Since all these extended address modes require two opcodes to handle correctly, an interrupt occuring between the MMF/MMJ and the following instruction is handled by storing the MMF or MMJ vector into an internal stack. This stack can hold up to 256 entries so that several MMF and/or MMJ can be executed before the instruction that requires it is executed. For example:

MMF $0012
MMF $0013
LDA $A345
LDA $A345

Will load address $13345 first, then $12345 into the accumulator. The reason it does not load $12345 first is that the recurring MMF instruction will load the last values as the current memory bank pointer $13 (for the fetch), then after the first LDA, the previous memory bank pointer $12 is going to be taken from the internal stack and used by the second LDA.

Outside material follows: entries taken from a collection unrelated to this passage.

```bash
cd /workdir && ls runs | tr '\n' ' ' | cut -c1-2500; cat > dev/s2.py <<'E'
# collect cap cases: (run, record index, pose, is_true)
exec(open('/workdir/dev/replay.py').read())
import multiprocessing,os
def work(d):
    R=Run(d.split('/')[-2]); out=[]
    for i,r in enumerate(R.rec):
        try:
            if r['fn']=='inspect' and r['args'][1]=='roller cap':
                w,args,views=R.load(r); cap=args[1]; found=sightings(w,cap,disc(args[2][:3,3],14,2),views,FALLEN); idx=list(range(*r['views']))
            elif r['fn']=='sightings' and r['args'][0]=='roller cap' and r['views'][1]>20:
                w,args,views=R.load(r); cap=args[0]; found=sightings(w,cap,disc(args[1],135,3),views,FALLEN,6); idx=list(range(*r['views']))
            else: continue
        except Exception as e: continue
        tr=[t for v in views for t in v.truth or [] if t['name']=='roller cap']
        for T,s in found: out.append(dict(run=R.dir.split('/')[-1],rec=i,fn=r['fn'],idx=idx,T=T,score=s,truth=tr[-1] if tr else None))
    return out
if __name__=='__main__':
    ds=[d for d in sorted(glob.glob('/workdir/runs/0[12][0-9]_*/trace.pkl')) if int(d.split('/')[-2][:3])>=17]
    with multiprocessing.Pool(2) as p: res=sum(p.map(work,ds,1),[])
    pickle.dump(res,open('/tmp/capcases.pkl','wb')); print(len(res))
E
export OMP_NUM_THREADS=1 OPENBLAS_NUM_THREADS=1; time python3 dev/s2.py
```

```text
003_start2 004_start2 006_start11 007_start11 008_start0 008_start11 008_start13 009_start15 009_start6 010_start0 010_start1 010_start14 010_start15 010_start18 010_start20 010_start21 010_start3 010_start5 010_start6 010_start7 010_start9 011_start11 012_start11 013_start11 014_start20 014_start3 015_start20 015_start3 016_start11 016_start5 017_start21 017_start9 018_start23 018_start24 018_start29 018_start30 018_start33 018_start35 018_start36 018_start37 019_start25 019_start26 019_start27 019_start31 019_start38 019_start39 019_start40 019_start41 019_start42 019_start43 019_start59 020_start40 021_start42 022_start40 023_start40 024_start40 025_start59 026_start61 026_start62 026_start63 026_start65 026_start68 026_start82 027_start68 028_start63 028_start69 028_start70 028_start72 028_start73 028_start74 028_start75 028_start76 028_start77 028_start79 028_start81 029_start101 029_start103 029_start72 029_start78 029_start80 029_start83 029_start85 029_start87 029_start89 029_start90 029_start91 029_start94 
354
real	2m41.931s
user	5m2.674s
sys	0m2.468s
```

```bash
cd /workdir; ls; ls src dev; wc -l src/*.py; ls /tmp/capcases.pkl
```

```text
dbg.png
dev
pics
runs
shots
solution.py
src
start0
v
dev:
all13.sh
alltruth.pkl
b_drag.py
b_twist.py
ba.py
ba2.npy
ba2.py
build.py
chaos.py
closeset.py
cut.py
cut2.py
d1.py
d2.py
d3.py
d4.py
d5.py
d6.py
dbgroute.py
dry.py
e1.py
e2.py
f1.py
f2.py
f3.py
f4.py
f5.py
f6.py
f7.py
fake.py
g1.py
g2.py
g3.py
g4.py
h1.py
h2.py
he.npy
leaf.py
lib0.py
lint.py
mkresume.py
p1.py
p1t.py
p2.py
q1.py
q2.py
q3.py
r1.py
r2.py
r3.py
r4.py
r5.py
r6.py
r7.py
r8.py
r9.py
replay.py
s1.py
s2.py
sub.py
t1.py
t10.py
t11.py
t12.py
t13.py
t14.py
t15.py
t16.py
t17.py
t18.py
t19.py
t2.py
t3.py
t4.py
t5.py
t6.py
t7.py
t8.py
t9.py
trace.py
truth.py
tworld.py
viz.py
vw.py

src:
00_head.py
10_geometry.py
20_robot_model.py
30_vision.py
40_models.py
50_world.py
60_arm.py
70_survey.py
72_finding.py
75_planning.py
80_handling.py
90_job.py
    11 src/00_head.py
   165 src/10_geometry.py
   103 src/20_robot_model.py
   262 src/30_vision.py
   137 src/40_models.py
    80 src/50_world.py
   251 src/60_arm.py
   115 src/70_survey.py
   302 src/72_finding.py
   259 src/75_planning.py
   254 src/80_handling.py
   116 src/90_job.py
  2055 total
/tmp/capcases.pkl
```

For MMJ, the following is true:

MMJ $0012
MMJ $0013
JSR $A345
JSR $A345

The second jump vector $13 will be used by the first JSR, so that it jumps to address $13345. Then after return (through an RTS instruction), the second JSR will jump to $12345.

The MMS register lacks some control functions that will enable multiple fetches from/to the same memory bank. This will be implemented in the future. I am also looking into using opcode $44 to have an indirect MMF were high address is stored in ZP.

Known bugs:
- Currently one needs to put "JMP $A000" into memory location $B000. The reason for this is that the 6502 will increase the Program Counter from $AFFF into $B000 when that address is reached. For the same reason, any code that uses $xxxFFF must ensure that the instruction ends at $xxxFFF. This bug will be fixed in a future update so that no "JMP" is needed in $B000.
- Branching out of the current memory bank does not work. This will be fixed in the future, but requires an "internal" JMP that will not be visible on the software side. An extra 6 CPU cycles will result.

I am not going to publish the code yet since its part of a larger Verilog module. But I hope to eventually offer it as stand-alone and as a small CPLD with a memory chip to plug into a socket between a 6502 and its board. The code will then become public domain so that others may enjoy it as well. With all the large MPUs out there, 8-bit code still takes the least space and with more memory may become even more useful in the future.

Thankyou for a rather clear explanation. I must confess that I have not paid much attention to this topic until now. This seems to be well thought out, including about what happens when an interrupt hits during an MMx instruction. Have you tried writing any extensive code examples yet to see if any surprises (pleasant or unpleasant) pop up? It is good news that you plan to provide pre-programmed CPLDs for it, and make the Verilog code public domain.

_________________
http://WilsonMinesCo.com/ lots of 6502 resources
The "second front page" is http://wilsonminesco.com/links.html .
What's an additional VIA among friends, anyhow?

Thanks kakemoms. Is it always the A block or could one use any 4k block?